Nein, ich will da nicht hin, denkst du dir. Ich will nicht. Ich lege mich einfach auf den Boden. Und ich werde so lange an diesem Punkt stehen bleiben, bis ich das habe was ich brauche. Dann kann ich auch Dreißig sein. Ich werde 29 b. 29 c…..

Ist das nicht furchtbar?
Aber, was tun?
Emma ist grundsätzlich nicht dieser Meinung. Sie hat auch die Dreißig nie als diese Hürde gesehen. Und damit ist sie natürlich auch nicht allein.

Emma freut sich, dreißig zu werden. Sie mag die Zahl. Sie misst ihr weniger Bedeutung zu, etwa genau so viel, wie sie eben verdient. Emma weiß, dass sie längst nicht alles, was gesellschaftlich von ihr verlangt wird beziehungsweise was gesellschaftlich anerkannt ist, erreicht hat. Vieles davon WILL sie allerdings auch gar nicht erreichen.

Emma möchte sich vor allem Zeit lassen. Zeit dafür, das Leben zu beobachten, zu erleben und zu genießen. Emma möchte sich mit Menschen umgeben, die ihr gut tun und denen sie gut tut. Sie möchte ihren neuen beruflichen Lebensweg mit Freude betreten und nicht mit Angst oder Druck.

Emma möchte lernen, ehrlich zu sagen was sie denkt und fühlt. Zu oft sagt sie es nicht und vielleicht entging ihr auf diese Weise die eine oder andere Chance. Das ist Emmas größte Aufgabe im neuen Lebensjahr: ehrlich mit sich und anderen sein. Das heißt übrigens nicht, dass Emma lügt. Emma hat nur leider manchmal sehr viel Angst, zu sagen was sie denkt und vor allem zu sagen was sie fühlt.

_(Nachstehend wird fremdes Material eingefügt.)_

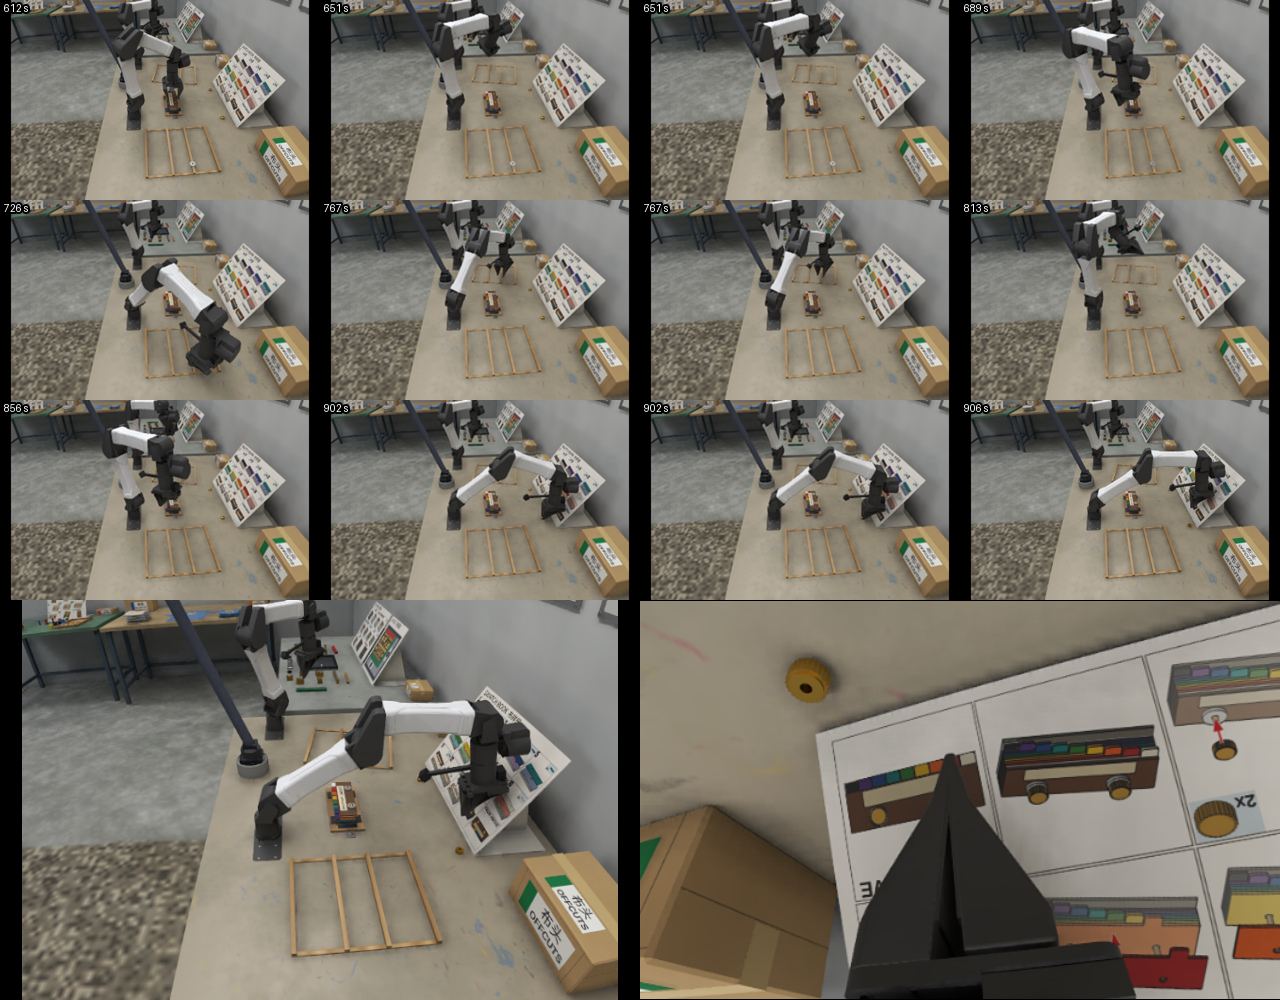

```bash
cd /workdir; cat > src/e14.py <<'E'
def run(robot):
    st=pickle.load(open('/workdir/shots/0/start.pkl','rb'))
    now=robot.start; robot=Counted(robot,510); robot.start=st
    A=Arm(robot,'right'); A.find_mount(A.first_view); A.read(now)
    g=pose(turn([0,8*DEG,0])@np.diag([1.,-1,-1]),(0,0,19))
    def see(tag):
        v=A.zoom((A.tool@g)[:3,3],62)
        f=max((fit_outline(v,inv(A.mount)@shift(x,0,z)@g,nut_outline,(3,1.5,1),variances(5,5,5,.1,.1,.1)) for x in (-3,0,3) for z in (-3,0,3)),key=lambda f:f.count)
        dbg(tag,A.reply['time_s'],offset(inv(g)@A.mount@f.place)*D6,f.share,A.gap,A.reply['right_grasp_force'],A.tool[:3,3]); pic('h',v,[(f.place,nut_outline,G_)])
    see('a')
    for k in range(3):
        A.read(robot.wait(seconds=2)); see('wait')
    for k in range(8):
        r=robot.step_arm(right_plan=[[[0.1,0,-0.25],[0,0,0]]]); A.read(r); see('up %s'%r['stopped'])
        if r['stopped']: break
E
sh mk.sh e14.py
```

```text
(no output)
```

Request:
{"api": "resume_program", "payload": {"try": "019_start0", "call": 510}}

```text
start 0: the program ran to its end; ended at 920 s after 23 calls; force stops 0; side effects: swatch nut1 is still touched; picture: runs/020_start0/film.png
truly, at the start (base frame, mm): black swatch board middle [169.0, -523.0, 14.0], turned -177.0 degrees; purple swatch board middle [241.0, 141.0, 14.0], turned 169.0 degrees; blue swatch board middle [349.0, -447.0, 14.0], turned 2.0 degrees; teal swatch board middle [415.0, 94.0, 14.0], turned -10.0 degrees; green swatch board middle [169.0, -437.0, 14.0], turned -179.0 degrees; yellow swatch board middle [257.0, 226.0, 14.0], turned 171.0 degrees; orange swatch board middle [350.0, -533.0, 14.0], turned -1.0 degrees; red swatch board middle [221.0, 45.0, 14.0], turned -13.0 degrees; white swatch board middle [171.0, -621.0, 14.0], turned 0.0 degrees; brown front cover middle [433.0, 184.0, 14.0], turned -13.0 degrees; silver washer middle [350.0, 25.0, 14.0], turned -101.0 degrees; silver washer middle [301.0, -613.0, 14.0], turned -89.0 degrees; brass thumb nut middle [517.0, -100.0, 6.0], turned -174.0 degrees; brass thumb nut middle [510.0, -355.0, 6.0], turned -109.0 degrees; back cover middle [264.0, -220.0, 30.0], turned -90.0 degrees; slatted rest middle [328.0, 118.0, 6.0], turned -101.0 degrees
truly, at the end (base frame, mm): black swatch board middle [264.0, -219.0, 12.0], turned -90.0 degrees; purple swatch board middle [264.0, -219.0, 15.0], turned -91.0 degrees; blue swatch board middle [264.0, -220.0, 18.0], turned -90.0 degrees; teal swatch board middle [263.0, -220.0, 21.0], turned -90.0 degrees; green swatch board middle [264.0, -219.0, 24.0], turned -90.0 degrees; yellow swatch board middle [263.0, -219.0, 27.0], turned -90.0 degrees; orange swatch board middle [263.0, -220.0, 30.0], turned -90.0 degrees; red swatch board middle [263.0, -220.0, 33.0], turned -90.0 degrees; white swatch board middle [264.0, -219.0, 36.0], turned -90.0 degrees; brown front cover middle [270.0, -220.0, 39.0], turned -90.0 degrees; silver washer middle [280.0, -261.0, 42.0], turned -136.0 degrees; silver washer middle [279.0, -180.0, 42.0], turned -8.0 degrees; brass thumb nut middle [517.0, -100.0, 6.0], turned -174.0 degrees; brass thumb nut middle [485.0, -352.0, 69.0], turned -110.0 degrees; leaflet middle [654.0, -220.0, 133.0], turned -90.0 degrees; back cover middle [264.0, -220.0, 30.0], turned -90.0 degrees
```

Emma wünscht sich für die Zukunft einen Komplizen, einen Weggefährten, mit dem sie die Welt entdecken, sich selbst entdecken und ausprobieren kann. Sie möchte wissen, was es da eigentlich noch gibt abgesehen von gesellschaftlichen Zwängen und vermeintlichen Vorschriften. Was ist, wenn man ganz frei liebt?

Und Emma möchte vor allen Dingen Emma sein können. Für sich entscheiden können, was sie möchte, was sie gut findet und was sie will. Denn es ist ja ihr Leben.

Deshalb sei gesagt: Emma hat keine Angst vor der Dreißig. Sie freut sich drauf, wie sie sich auf jeden Geburtstag freut.

Das heißt, sie kann es kaum erwarten.